Less than 24 hours to go to Marathon ... pep talk
Friday, October 22, 2010
Less than 24 hours to go.
This time tomorrow I'll be about 4 hours into the run, probably around mile 20 with the worst miles ahead of me. Perhaps hitting the wall. Maybe thinking I can't do this or wanting to quit. But definitely DEFINITELY not stopping, not quitting and not giving up.
Thanks for the support all of you - I appreciate it so much. :D
I swing back and forth between pride/excitement and abject terror! Hah. It's a funny sort of emotional rollercoaster. I'm currently scared. Last night, while watching "Spirit of the Marathon" (again!) to gear myself up, I felt proud and amazed.
It's ME who's going to do this. The girl who started running May of '09 and could only run about 3-5 minutes at a time before needing a walk break. The girl who ran a 10K in Oct. '10 and thought that 6.2 miles was an insanely long distance. The girl who, in March of '10, ran her first 10 mile race and wanted to die - but also was so amazed and astounded at what her body could do(!). That same girl ran 13.1 miles in May '10, with her best friend in the world beside her, and had another moment of epiphany. 13 miles! Me!? So much fun, let's do it again! July 4, 2010 came the second 13 miler ... and then the seed was planted. It was really quiet at first "how about a marathon?"... easy to blow off as being completely flipping insane!

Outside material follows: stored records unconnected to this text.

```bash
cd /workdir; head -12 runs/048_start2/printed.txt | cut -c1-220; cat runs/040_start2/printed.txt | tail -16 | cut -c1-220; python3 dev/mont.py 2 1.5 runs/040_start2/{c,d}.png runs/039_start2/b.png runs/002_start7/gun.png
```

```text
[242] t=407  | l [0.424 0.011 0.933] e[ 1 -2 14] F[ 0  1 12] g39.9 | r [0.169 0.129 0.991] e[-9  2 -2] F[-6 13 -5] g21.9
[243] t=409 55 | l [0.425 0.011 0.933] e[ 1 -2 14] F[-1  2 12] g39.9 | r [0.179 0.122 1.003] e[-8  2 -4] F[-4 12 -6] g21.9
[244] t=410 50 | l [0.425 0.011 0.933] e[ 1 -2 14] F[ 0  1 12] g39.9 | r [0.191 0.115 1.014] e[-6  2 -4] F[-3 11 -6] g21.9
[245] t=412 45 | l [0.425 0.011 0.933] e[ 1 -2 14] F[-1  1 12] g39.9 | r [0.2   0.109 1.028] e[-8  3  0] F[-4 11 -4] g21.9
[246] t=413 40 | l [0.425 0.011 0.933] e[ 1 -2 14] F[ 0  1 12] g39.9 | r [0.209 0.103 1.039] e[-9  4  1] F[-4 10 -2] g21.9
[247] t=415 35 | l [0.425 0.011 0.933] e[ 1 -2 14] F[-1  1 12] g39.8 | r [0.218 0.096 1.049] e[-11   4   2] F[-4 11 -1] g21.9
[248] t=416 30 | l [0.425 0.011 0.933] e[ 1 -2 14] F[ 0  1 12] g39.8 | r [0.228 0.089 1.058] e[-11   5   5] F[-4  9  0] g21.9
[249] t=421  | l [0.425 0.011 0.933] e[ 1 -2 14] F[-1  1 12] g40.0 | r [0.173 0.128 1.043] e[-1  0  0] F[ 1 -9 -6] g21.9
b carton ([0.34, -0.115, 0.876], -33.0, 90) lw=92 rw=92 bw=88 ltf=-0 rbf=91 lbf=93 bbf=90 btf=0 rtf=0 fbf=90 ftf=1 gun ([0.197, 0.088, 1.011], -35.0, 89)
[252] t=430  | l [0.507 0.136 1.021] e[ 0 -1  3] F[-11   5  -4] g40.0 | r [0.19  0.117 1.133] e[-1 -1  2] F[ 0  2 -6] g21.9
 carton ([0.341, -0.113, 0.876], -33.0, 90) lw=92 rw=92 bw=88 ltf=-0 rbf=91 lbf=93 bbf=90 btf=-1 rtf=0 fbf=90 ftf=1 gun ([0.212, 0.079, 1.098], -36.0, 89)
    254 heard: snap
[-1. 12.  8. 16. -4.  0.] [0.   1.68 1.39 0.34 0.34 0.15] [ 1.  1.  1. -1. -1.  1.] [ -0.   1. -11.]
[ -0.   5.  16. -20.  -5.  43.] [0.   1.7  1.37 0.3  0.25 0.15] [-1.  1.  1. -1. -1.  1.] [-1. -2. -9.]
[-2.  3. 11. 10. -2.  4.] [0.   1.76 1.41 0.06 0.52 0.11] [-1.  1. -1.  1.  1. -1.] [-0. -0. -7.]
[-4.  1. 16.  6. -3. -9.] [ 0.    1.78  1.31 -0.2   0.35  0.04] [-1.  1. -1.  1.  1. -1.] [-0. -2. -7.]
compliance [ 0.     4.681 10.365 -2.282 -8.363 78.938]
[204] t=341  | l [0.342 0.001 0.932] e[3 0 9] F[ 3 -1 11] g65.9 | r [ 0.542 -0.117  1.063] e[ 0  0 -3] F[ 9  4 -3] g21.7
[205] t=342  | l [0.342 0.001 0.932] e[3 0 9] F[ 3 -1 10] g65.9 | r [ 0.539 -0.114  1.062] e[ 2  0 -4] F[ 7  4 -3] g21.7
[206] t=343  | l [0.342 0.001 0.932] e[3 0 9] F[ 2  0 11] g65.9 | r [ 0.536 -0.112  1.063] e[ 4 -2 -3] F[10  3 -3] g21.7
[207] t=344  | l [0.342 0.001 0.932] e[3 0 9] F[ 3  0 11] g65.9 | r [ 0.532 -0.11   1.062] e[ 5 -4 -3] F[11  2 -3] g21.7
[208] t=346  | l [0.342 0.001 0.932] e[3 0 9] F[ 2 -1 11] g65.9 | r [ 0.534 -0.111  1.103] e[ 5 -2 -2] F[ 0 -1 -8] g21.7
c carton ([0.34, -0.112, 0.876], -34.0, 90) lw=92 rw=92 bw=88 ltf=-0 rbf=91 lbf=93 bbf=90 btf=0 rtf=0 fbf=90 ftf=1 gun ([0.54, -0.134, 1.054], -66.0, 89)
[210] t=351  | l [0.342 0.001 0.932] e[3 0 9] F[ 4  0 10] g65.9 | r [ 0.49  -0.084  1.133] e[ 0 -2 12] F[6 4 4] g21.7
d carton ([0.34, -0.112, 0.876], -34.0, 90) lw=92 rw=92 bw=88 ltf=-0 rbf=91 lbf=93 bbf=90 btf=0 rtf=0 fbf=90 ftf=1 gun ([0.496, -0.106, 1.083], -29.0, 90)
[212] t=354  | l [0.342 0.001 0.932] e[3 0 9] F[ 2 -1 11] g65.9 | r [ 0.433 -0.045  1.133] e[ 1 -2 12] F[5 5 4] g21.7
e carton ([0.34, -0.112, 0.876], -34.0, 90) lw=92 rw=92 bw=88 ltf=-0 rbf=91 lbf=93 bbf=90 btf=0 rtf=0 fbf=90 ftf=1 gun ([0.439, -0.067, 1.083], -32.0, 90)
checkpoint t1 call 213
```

As time went on, the voice got louder and most insistent. "HEY, about that marathon!? Let's do that." Eventually it became a roar... "MARATHON. SIGN UP NOW, LADY!" and who am I to argue with an internal voice that is that much of a pain in the booty? 22 weeks of training (with a 3 week break in there for the injury) later ... here I am. Less than 24 hours away from the starting line.
And the girl who crosses that line (hopefully upright and smiling but crawling and smiling will also work, if it's all I've got...) will be the one I've been working on becoming for the last 2-3 years. Strong. Determined. Dedicated. I plan to leave the last of the hurt and the negative stuff from my past all along that 26.2 mile trail. I'm crossing the finish but my baggage isn't.
Let's do this thing.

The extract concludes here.